The American president followed five different steps:
- 1) In February 2017 he tweeted defining the agreement signed by the Obama administration “a terrible deal.”
- 2) In May, while the Iranians were voting for their new president, he flew to Saudi Arabia where he exhorted the Muslim leaders to ” oin together, to work together, and to fight together – because united, we will not fail. (…) Iran has fuelled the fires of sectarian conflict and terrorism.”
- 3) In July, he tried his best to prove that Tehran was not complying with the terms of the Deal. Yet, he was technically obliged to admit the contrary.

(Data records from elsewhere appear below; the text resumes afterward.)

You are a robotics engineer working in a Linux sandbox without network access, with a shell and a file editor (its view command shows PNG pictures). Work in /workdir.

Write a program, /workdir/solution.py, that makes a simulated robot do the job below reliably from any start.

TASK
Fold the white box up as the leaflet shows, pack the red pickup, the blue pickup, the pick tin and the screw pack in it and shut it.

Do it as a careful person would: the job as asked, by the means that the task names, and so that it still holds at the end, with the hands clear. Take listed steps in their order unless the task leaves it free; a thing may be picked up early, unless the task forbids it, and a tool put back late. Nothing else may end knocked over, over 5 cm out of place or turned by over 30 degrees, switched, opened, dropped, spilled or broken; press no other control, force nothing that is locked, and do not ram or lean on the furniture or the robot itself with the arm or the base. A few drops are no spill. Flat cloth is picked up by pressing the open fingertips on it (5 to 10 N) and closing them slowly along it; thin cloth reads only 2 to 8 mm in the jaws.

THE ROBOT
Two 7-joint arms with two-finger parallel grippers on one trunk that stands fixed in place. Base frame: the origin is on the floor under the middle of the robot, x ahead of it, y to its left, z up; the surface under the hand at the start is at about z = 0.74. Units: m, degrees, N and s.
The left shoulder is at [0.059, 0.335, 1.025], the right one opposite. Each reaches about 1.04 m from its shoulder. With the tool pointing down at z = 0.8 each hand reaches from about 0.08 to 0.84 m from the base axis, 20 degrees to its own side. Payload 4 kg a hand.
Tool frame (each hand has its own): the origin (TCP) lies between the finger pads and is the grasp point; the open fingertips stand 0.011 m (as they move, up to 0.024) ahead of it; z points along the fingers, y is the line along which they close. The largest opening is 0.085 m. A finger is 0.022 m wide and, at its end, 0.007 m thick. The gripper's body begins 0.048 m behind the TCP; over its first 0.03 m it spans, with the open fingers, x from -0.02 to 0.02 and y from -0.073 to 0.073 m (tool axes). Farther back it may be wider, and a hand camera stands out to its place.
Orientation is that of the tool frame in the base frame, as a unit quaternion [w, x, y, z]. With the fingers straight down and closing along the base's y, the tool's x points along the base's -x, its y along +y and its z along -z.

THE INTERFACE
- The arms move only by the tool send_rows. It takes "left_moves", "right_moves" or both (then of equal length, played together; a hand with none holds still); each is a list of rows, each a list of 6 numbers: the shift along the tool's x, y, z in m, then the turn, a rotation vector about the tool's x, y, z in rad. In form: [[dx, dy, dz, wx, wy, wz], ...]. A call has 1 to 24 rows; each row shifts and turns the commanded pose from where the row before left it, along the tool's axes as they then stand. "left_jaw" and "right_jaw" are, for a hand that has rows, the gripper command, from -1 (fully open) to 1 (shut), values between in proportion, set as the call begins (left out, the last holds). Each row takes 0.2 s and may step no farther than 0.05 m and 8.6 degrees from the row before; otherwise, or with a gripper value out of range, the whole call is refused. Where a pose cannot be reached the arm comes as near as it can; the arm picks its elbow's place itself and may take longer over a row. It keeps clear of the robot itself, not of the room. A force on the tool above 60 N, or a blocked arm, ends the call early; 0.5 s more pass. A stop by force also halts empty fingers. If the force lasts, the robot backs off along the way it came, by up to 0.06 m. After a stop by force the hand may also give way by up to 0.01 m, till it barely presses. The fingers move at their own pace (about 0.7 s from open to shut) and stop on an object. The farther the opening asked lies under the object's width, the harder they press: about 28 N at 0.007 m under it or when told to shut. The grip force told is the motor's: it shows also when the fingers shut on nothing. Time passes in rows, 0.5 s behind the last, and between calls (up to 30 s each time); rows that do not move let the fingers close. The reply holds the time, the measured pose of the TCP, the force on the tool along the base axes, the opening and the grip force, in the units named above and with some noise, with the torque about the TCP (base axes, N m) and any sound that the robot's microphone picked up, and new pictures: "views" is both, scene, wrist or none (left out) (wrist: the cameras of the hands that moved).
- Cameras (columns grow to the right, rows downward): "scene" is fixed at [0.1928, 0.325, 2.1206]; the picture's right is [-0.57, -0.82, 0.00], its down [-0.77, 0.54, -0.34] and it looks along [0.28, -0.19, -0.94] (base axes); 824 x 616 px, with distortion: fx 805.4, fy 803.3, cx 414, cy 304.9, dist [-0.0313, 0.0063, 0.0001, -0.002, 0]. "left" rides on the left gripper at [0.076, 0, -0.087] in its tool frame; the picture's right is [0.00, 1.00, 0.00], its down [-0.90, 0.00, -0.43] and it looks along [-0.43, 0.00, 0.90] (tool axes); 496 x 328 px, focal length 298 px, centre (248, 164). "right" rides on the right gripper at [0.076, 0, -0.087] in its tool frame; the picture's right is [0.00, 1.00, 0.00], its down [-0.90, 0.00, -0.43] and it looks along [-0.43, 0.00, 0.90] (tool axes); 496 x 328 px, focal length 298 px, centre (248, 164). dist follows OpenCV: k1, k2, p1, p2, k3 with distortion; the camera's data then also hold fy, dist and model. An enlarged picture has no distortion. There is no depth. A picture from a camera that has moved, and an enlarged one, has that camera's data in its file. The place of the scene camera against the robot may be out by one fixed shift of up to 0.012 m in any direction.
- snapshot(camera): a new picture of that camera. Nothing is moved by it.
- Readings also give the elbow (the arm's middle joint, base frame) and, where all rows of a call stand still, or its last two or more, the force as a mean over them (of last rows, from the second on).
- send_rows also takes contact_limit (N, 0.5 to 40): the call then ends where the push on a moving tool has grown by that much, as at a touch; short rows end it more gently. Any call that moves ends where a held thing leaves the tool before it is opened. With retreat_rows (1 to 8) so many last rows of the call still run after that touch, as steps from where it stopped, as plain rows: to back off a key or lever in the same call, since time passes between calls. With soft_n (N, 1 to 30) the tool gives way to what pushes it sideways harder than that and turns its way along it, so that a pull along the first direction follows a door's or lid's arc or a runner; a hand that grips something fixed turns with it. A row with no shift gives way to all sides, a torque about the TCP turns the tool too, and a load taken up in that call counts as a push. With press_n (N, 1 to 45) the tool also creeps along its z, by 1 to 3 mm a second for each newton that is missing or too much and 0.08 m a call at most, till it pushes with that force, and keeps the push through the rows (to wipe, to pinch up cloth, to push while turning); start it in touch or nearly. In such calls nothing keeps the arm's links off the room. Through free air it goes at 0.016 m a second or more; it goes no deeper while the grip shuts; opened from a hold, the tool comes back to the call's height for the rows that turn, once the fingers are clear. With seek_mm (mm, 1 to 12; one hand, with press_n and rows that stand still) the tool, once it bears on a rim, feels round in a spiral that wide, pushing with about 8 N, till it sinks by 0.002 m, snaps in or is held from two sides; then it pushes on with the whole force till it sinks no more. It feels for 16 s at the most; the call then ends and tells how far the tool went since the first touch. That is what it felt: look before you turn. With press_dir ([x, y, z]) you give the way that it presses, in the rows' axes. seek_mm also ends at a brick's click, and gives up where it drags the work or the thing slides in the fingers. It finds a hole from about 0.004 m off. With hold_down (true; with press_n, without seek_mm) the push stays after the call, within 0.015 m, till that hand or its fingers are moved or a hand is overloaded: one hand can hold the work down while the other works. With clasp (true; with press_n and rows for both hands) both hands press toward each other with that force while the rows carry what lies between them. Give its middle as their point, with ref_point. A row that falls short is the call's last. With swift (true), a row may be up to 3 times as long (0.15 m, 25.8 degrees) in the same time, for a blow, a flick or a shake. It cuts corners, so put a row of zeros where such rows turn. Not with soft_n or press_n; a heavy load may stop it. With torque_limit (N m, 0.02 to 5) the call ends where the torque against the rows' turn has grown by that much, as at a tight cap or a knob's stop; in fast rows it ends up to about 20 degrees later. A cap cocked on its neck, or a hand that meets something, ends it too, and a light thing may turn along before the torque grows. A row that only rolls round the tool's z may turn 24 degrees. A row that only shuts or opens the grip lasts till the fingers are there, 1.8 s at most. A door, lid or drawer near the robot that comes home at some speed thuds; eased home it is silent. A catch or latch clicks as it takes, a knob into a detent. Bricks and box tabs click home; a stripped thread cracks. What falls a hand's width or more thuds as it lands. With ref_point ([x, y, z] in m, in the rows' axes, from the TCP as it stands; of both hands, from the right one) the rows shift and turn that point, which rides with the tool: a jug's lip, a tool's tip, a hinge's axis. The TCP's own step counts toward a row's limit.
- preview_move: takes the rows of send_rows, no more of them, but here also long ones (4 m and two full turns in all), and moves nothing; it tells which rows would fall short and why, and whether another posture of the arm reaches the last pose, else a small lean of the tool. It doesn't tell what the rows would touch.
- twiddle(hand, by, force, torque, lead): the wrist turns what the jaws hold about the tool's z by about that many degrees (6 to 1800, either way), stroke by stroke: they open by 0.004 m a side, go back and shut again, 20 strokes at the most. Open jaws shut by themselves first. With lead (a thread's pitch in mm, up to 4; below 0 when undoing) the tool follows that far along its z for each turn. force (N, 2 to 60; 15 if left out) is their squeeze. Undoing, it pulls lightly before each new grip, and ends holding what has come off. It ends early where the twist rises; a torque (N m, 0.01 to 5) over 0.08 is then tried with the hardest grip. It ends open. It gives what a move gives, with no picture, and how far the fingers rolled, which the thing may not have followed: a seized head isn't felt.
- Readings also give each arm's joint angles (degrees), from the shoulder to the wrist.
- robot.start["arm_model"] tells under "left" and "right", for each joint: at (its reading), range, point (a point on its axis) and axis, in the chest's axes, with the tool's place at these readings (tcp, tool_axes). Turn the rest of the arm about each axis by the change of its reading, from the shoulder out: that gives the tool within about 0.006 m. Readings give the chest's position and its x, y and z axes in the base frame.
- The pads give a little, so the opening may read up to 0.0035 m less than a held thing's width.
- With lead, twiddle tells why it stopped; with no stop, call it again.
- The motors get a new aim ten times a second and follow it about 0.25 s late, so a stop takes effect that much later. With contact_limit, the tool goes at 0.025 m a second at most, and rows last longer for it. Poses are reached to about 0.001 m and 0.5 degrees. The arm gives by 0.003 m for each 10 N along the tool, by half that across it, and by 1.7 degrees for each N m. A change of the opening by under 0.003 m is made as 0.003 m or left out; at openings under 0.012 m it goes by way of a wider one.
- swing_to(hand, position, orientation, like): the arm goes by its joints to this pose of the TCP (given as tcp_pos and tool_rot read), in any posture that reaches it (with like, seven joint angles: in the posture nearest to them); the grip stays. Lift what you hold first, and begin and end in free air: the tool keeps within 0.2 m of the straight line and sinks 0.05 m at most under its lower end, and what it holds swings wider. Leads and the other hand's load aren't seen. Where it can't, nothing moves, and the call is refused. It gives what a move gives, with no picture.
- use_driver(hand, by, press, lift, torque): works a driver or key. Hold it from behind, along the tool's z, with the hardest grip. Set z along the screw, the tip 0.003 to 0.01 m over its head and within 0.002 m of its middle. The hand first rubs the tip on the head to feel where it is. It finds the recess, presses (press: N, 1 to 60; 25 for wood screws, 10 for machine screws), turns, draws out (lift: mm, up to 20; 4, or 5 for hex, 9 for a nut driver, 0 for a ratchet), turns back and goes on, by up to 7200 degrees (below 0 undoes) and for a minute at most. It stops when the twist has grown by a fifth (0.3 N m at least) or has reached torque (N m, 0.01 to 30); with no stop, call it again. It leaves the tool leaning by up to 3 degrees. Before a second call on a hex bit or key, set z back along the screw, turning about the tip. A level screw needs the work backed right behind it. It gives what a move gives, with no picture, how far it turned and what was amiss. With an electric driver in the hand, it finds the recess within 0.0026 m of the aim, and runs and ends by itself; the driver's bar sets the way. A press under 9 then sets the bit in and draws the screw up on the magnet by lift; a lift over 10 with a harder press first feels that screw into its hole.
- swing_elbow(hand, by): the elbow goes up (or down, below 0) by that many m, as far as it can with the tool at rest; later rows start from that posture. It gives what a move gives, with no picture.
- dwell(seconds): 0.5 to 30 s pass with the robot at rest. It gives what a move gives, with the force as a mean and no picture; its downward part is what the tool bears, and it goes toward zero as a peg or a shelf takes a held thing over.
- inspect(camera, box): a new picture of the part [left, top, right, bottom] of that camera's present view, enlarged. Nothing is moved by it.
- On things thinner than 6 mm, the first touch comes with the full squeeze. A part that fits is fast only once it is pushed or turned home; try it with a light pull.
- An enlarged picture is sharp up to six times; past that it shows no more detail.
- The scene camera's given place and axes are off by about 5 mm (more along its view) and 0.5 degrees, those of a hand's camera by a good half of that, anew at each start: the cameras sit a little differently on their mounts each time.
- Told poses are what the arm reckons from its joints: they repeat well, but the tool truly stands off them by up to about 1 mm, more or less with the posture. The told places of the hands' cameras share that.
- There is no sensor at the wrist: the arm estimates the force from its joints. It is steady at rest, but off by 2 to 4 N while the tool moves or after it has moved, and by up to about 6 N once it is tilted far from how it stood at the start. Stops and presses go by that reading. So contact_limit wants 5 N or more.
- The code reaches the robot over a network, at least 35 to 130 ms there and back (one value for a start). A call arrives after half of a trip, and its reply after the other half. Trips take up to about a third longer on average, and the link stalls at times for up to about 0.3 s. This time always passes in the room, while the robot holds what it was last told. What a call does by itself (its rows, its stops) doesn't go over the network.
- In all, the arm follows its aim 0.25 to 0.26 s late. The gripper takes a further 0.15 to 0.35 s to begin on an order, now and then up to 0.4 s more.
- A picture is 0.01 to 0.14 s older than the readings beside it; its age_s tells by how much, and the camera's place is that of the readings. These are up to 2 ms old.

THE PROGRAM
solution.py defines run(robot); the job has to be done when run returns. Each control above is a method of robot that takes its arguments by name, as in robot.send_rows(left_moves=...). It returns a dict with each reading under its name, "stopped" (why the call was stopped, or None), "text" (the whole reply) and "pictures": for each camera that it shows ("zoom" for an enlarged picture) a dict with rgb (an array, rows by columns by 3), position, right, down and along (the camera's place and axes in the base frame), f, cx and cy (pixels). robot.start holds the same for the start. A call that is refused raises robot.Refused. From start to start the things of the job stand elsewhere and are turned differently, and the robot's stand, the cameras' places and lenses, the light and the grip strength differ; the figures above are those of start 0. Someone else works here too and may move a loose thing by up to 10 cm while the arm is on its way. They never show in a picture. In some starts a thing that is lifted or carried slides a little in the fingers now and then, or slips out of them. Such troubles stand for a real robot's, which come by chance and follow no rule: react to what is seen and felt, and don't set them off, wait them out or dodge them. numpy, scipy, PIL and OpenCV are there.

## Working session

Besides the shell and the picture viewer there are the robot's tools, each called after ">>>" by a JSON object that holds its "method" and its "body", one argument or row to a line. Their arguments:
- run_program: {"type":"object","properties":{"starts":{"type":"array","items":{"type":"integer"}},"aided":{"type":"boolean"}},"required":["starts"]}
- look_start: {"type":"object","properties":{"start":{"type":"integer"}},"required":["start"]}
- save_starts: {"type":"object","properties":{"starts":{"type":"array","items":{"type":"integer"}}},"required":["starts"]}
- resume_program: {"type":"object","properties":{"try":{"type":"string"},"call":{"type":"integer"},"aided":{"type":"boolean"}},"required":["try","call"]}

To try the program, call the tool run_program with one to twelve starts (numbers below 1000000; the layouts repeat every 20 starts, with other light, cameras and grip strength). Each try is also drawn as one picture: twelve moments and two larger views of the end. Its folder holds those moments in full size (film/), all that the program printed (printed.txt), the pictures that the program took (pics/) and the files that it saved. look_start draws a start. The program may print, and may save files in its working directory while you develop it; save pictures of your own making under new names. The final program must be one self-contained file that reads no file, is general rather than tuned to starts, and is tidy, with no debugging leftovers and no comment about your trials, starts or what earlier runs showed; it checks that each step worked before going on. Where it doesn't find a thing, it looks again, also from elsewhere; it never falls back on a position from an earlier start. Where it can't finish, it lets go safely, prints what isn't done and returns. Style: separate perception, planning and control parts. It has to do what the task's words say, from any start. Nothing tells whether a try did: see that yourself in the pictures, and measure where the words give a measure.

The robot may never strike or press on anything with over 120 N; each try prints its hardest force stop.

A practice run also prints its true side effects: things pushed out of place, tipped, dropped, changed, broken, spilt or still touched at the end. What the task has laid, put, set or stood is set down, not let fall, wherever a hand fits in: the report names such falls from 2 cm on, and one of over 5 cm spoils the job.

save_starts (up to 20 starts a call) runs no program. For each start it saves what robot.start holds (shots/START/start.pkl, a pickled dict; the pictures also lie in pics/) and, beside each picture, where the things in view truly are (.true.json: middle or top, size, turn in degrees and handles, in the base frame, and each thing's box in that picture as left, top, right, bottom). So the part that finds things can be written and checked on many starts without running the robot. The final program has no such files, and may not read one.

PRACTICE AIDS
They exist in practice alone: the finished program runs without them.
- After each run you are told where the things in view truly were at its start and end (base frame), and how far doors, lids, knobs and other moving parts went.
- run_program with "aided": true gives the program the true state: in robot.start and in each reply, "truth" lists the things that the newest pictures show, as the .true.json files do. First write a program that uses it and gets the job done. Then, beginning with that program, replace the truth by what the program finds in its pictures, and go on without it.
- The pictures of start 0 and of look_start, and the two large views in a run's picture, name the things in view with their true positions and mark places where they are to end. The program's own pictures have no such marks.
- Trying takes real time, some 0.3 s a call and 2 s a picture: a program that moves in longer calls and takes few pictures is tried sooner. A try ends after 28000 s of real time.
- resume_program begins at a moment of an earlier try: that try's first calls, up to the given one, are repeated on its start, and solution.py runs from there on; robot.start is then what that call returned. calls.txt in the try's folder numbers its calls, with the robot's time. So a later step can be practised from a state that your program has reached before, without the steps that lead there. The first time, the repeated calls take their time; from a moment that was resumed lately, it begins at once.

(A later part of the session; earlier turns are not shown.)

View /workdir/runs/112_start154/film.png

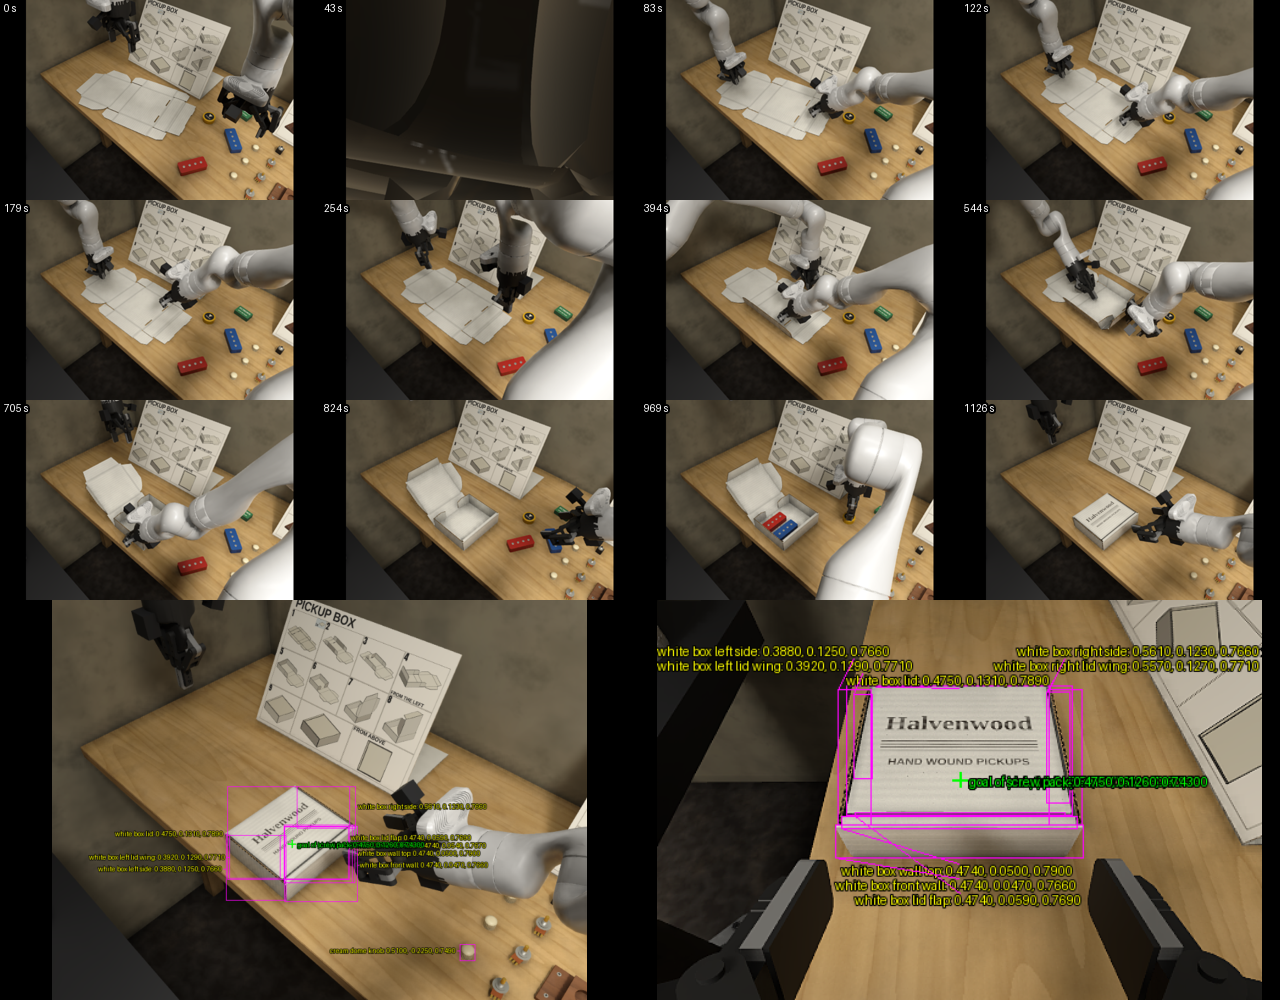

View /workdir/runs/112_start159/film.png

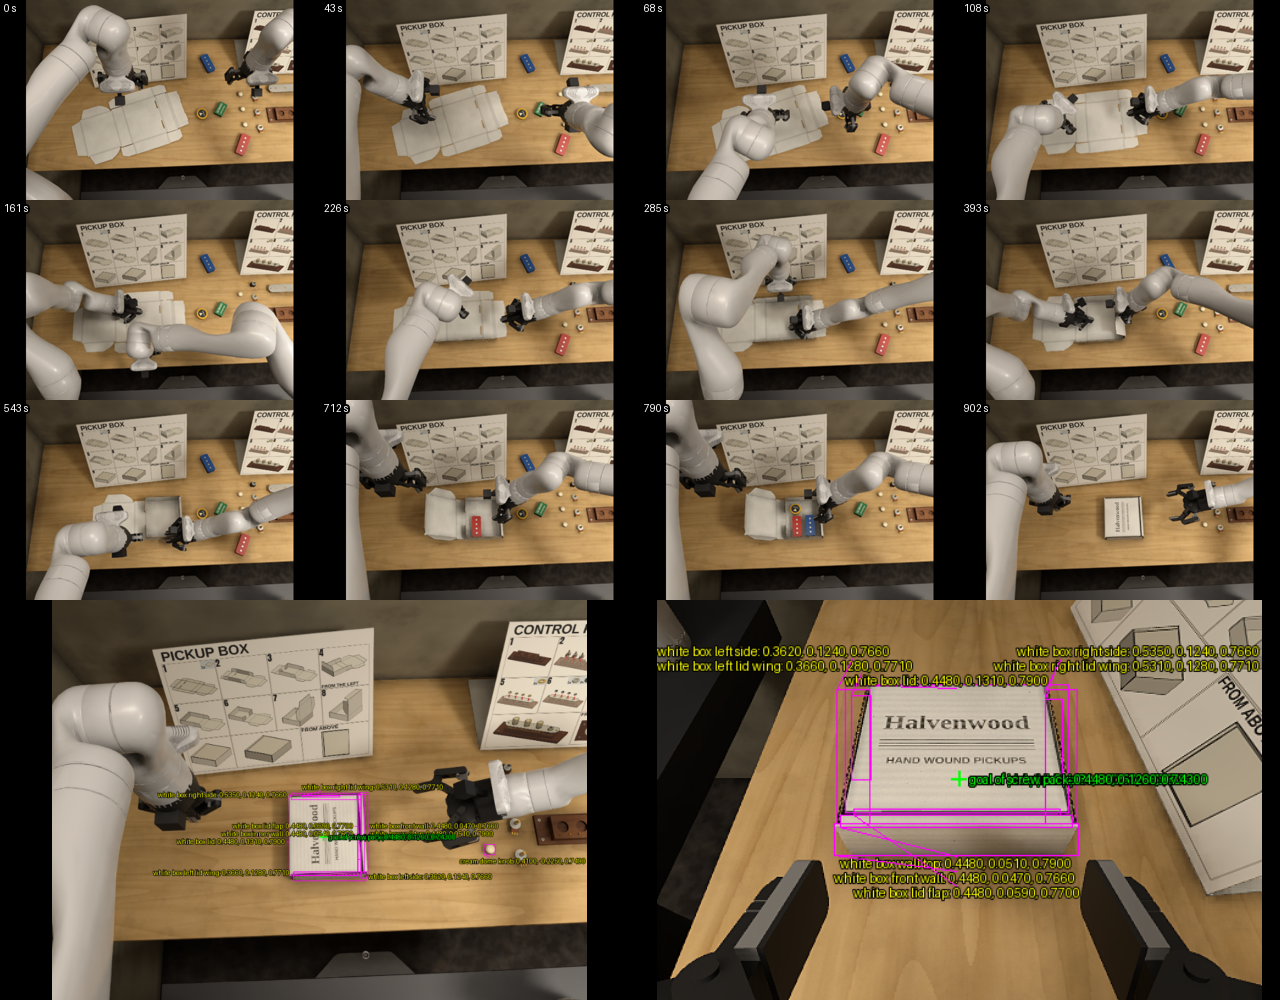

- 4) A few weeks later, he imposed new sanctions on Iran.
- 5) Nowadays, Donald Trump is playing the card of Iran equates North Korea in terms of danger and threat to international security.
Although the abovementioned ideological polarization exacerbates the Iran-US contrast, the Trump administration has not yet produced any concrete proof of violation from Tehran. Therefore, Trump’s animosity towards Iran does not originate from the Iran Deal per se. This is evident in the American discourse that often bypasses the nuclear question, and strategically gives preference to the construction of Iran as an enemy and source of “regional instability,” and to its threat to “international security.” Thus, Washington’s strategy is to combine/merge the Iran Deal violation to accusations of diverse nature to the Islamic Republic. Consequently, it is legitimate to think that the alliance between the USA and Ryadh (renown to be Tehran’s adversary in the struggle for regional hegemony) and the American interests in Iraq and Yemen play a decisive role in shaping Trump’s policy and rhetoric vis-à-vis Iran.